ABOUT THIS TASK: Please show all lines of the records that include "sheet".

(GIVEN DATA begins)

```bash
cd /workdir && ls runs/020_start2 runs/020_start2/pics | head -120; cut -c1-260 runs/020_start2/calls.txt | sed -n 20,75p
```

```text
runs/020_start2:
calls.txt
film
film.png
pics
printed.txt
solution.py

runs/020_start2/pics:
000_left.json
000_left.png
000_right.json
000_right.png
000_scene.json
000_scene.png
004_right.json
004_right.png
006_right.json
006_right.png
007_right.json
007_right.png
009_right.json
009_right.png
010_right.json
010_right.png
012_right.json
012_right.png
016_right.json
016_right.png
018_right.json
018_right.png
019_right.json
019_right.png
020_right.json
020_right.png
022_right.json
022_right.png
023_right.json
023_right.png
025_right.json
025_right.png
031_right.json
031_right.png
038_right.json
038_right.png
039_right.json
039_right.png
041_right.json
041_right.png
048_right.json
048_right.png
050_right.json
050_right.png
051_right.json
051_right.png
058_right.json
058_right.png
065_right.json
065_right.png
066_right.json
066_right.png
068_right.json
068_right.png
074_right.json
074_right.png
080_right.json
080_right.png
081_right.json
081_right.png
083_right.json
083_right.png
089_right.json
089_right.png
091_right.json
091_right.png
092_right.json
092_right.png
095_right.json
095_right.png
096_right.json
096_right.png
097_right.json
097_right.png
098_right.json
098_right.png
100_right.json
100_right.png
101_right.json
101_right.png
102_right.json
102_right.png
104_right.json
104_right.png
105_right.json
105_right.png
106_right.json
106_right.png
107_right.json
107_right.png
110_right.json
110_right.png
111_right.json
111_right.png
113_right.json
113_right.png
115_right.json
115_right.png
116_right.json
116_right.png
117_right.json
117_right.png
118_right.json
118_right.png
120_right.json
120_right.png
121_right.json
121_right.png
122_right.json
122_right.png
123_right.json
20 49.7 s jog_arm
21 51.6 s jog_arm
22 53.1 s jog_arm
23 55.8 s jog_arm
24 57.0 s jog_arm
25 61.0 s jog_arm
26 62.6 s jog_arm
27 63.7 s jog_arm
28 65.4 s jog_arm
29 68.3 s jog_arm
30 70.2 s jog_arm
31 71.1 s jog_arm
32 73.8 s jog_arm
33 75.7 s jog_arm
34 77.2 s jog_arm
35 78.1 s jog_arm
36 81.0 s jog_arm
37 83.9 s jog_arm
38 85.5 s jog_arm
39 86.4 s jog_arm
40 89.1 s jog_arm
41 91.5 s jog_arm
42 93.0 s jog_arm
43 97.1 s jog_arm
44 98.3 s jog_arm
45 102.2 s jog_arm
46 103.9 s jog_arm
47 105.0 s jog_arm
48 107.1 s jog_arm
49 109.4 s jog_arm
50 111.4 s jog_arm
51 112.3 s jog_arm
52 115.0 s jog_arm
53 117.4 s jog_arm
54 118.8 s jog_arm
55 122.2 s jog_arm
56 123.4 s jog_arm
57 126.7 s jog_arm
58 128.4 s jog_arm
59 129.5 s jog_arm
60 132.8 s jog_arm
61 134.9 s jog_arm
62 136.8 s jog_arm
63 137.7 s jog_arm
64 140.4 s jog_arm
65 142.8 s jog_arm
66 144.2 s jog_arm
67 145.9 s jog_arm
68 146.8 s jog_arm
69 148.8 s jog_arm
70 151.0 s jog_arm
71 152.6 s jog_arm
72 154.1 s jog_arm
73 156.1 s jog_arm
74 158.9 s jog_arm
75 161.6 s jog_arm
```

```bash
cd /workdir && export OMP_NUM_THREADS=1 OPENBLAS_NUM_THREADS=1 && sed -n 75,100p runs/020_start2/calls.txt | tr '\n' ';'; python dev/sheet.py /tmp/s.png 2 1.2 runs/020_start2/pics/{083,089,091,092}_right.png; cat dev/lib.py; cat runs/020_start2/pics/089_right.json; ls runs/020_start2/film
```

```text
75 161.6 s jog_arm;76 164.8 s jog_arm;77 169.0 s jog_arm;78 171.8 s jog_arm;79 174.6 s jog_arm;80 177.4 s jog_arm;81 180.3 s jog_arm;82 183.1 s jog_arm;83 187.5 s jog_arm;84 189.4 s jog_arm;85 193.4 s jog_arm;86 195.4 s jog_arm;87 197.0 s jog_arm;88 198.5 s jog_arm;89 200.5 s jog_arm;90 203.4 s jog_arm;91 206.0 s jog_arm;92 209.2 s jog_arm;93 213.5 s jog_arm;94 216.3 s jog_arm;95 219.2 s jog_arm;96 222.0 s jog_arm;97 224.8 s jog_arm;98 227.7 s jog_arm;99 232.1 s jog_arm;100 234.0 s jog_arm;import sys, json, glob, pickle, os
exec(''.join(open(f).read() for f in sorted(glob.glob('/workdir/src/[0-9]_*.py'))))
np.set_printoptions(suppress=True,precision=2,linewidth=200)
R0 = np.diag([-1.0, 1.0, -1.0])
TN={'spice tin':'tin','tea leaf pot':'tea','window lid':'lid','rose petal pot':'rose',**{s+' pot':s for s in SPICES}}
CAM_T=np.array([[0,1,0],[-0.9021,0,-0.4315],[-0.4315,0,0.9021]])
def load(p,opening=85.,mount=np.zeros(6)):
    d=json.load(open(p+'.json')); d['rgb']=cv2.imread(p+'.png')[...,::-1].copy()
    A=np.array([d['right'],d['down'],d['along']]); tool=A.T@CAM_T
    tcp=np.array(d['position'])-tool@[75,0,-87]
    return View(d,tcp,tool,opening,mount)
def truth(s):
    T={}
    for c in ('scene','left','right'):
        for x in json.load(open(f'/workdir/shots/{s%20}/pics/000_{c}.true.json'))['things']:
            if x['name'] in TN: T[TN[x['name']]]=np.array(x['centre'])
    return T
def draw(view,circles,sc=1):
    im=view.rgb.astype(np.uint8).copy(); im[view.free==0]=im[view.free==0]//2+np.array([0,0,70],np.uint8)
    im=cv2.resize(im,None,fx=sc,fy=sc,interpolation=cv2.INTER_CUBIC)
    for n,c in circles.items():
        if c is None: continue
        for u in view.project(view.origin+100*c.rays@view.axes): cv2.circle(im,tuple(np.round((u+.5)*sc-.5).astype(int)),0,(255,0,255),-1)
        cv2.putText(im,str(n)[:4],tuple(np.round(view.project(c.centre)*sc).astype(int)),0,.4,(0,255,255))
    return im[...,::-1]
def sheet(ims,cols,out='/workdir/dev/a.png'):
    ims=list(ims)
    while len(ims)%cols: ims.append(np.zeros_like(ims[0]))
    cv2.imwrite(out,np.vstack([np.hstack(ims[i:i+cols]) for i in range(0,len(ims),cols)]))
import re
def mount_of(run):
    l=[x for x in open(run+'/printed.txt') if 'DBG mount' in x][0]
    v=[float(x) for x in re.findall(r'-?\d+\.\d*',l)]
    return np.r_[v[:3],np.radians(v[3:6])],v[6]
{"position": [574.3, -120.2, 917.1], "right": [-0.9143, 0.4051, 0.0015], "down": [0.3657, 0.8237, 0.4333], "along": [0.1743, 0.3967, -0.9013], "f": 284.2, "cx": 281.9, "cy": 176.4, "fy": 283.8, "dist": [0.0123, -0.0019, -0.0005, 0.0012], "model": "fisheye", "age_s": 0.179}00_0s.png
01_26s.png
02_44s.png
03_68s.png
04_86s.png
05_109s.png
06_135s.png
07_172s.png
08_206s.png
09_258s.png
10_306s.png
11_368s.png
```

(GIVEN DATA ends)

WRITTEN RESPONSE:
cd /workdir && export OMP_NUM_THREADS=1 OPENBLAS_NUM_THREADS=1 && sed -n 75,100p runs/020_start2/calls.txt | tr '\n' ';'; python dev/sheet.py /tmp/s.png 2 1.2 runs/020_start2/pics/{083,089,091,092}_right.png; cat dev/lib.py; cat runs/020_start2/pics/089_right.json; ls runs/020_start2/film
def sheet(ims,cols,out='/workdir/dev/a.png'):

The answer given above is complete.